What if we could create a vaccine that could protect against most or all influenza strains? This has been the “grail quest” that numerous infectious disease researchers have strived toward for decades. Now, investigators from the National Institute of Allergy and Infectious Diseases (NIAID), a division of the National Institutes of Health, have developed a universal vaccine that may provide broad protection against numerous influenza strains, including ones that could cause future pandemics.
“The reason researchers change the vaccine every year is that they want to specifically match the vaccine to the particular viruses that are circulating, such as H1N1. If the vaccine is just a little bit different to the target virus, it is not expected to offer much protection,” explained senior author Jeffery Taubenberger, M.D., Ph.D., chief of the Viral Pathogenesis and Evolution Section, Laboratory of Infectious Diseases at NIAID. “What we have done is design a strategy where you don’t have to think about matching the vaccine antigen to the virus at all.”
The findings from this study were published recently in mBio through an article entitled “An Intranasal Virus-Like Particle Vaccine Broadly Protects Mice from Multiple Subtypes of Influenza A Virus.”
Previous research into universal flu vaccines has focused on finding invariable regions of viral coat proteins that could be exploited to generate an immune response that provides significant protection.
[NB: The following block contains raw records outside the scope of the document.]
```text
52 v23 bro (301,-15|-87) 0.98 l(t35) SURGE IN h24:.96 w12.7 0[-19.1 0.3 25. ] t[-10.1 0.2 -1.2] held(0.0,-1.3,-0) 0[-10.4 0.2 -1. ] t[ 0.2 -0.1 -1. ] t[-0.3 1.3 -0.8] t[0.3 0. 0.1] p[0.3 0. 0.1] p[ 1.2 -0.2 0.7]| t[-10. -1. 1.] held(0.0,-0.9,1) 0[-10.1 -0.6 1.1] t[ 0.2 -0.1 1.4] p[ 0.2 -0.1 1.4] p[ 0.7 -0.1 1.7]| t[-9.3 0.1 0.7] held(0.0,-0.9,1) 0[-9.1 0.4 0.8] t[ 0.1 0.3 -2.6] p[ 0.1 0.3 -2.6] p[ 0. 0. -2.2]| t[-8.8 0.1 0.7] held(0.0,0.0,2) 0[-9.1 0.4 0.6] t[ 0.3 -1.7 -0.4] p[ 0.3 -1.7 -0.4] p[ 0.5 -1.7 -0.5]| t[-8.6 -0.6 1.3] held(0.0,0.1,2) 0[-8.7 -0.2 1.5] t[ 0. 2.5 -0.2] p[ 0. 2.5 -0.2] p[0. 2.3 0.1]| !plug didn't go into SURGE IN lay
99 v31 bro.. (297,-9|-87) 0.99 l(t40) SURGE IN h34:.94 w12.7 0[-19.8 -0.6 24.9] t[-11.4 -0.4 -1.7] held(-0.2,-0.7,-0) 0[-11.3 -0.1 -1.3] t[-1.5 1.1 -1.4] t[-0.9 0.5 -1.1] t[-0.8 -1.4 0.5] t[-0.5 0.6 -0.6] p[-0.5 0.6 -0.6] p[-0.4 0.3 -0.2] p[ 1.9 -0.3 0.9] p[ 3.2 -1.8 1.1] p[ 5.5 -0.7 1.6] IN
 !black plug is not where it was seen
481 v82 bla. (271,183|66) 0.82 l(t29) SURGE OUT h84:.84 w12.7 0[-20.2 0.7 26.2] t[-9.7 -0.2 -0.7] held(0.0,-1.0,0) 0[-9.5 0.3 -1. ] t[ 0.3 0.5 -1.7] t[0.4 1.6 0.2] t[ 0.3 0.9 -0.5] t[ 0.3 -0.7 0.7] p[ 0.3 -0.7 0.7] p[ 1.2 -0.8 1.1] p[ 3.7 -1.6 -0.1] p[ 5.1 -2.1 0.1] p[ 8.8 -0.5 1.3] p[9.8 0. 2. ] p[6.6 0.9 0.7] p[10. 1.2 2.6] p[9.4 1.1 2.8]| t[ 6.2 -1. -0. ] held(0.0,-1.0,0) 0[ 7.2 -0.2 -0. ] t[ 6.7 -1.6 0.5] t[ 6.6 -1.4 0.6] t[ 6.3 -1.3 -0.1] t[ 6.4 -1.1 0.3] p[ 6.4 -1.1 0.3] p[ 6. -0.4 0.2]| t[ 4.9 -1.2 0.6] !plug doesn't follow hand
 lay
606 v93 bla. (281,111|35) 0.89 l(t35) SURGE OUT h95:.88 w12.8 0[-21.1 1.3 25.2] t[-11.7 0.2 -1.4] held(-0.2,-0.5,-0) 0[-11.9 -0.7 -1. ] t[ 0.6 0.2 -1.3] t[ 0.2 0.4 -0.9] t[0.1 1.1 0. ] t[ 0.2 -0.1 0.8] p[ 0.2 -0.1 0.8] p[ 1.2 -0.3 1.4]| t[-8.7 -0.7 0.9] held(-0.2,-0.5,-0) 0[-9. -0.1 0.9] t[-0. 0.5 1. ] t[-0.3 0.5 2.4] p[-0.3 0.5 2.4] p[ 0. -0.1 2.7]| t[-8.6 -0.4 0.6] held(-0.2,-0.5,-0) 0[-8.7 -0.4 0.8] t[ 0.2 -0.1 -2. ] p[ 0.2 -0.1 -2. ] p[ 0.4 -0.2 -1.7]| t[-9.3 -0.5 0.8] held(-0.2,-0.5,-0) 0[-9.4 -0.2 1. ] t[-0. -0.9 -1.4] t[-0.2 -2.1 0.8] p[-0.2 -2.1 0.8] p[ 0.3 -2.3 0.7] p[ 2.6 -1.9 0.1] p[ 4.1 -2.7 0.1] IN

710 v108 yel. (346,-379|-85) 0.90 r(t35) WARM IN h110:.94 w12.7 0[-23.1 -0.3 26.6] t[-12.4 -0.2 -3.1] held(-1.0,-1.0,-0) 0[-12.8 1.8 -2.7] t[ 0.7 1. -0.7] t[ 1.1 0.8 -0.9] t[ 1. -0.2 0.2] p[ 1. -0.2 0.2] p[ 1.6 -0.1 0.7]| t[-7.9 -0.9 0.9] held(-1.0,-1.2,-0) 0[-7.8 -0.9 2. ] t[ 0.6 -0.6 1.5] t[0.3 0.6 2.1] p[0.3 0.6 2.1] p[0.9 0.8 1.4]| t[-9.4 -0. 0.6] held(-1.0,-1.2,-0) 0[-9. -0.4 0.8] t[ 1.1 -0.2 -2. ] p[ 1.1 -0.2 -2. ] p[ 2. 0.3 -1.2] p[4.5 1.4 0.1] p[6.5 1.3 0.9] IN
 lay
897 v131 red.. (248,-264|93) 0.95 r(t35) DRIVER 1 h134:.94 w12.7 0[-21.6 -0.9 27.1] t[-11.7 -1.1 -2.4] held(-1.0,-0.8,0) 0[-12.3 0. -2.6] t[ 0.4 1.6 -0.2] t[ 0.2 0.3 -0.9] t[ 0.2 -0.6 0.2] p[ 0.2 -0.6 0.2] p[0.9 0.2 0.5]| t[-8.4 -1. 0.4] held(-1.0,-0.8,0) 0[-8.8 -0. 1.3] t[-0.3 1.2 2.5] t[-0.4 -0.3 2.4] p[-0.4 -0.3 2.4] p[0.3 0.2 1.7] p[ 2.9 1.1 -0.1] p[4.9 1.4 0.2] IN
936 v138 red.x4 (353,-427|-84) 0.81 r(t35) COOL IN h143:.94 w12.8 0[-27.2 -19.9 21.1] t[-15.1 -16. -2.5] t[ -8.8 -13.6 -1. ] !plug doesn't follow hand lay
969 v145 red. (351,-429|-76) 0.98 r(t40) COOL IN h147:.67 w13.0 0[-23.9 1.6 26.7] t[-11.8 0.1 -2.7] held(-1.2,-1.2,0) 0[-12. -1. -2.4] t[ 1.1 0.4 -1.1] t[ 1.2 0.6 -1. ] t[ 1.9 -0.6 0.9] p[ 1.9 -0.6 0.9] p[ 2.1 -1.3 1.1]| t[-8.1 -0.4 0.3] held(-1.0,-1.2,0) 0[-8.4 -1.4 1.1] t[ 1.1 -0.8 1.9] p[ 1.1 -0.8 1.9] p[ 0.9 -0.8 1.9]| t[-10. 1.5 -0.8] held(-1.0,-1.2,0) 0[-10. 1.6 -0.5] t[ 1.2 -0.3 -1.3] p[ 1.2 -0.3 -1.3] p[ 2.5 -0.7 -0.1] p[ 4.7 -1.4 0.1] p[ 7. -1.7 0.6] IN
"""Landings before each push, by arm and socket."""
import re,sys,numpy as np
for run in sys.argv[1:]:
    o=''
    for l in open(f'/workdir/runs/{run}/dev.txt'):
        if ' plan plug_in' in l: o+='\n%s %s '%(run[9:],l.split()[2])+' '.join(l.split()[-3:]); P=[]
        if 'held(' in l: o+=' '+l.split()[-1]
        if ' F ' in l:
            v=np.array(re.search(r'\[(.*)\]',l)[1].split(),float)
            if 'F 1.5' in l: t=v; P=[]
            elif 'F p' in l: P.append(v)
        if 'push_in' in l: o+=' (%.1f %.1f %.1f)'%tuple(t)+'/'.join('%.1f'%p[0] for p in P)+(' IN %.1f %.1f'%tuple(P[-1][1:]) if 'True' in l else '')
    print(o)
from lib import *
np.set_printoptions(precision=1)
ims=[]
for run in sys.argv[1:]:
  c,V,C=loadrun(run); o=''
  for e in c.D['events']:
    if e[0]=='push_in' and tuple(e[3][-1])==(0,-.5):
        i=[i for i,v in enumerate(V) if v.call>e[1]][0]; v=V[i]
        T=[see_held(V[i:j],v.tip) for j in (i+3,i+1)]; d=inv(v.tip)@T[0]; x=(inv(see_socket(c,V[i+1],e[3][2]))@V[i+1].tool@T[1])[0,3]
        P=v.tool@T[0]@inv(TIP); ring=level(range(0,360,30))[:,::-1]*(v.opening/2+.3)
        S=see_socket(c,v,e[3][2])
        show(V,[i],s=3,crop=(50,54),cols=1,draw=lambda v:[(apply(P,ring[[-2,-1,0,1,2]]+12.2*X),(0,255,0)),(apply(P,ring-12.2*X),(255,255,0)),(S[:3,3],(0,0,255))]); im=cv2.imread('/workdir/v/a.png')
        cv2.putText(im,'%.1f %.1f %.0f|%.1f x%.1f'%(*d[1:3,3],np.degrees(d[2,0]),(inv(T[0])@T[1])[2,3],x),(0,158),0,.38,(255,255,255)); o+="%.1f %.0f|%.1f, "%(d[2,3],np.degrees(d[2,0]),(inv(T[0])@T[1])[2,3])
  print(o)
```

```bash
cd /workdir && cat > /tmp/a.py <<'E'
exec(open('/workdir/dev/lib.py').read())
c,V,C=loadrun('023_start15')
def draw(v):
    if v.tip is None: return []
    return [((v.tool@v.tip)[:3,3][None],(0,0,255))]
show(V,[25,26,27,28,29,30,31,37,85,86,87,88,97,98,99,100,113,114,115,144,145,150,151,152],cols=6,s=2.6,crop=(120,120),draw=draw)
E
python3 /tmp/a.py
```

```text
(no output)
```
However, in this study the scientists took a different approach and engineered a virus-like particle (VLP) that expressed an array of hemagglutinin subtypes from the surface of the influenza virus, including H1, H3, H5, and H7.
“There are 16 different hemagglutinin subtypes that circulate in birds and are thought to be the basis for current and future influenza pandemics,” stated Dr. Taubenberger. “The hypothesis was that the presentation of these different viral proteins would stimulate the development of cross-protective immunity that would provide broader protection against multiple subtypes.”
The H1 and H3 subtypes were chosen as they have been linked to major influenza outbreaks since the 1918 Spanish flu pandemic, which has been estimated to have killed close to 100 million people. The investigators chose H5 and H7 subtypes, as they have been the cause of recent bird flu outbreaks and have a high potential to spread into humans.
The results from the study showed that 95% of mice vaccinated with the novel cocktail were protected against a lethal challenge from eight different influenza strains, while only 5% of unvaccinated mice survived.
“Almost all of the animals that were vaccinated survived, including mice that were challenged with viruses that expressed hemagglutinin subtypes that were not in the vaccine at all, viruses that expressed H2, H6, H10, and H11,” noted Dr. Taubenberger. “What that suggests is that this approach really gives us broad spectrum protection, and could serve as a basis for an effective pre-pandemic vaccine.”
The NIAID team was also able to show that vaccine’s efficacy lasted for at least 6 months and that it worked well in older mice—an important point since current vaccines are less effective in the elderly.
“These initial findings are very positive and suggest a promising and practical strategy for developing a vaccine with amazing, broad protection,” concluded Dr. Taubenberger.